Whilst the derivation of a hESC line can be interpreted as the stabilization of a transient, pluripotent state, the generation of hiPSCs is more akin to wrestling a differentiated somatic cell into the pluripotent state through forced expression of a few potent regulatory factors. As with hESCs, not all hiPSC lines are generated under the same conditions. In fact, the number of modifiable parameters greatly exceeds those in the hESC derivation process. These include donor age, donor cell type, combinations of reprogramming factors, oxygen tension, growth factors, small molecules and reprogramming factor delivery method, including integrating and non‐integrating viral vectors, plasmids, proteins, mRNAs and miRNAs.

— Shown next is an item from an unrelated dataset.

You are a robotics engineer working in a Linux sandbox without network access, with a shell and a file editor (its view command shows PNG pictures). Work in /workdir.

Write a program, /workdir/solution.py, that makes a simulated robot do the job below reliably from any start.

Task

Given the profoundly different methods used to generate the cell lines and the different sources of the original cells, there has been interest in determining what genomic and epigenetic differences might exist between hESCs and hiPSCs. Several studies of the genomic instability and variability among hiPSC and hESC cultures [[9],[10]] show that low‐passage hiPSCs contain many copy number variations (CNVs) compared with hESCs, most of which can be traced back to rare cells within the mosaic donor cell population [[9],[10]]. The small number of CNVs that do not seem to originate in the donor populations are probably a direct result of the reprogramming process [[11]]. However, even shortly after reprogramming, clonally derived hiPSC populations are sometimes mosaic for CNVs, suggesting that the mutational events that generated these new CNVs occurred after the initial commitment to pluripotency during the reprogramming process. Intriguingly, most of these reprogramming‐associated CNVs seem to place the cells at a selective disadvantage during long‐term culture, because they are depleted from the hiPSC cultures during subsequent passaging [[11]].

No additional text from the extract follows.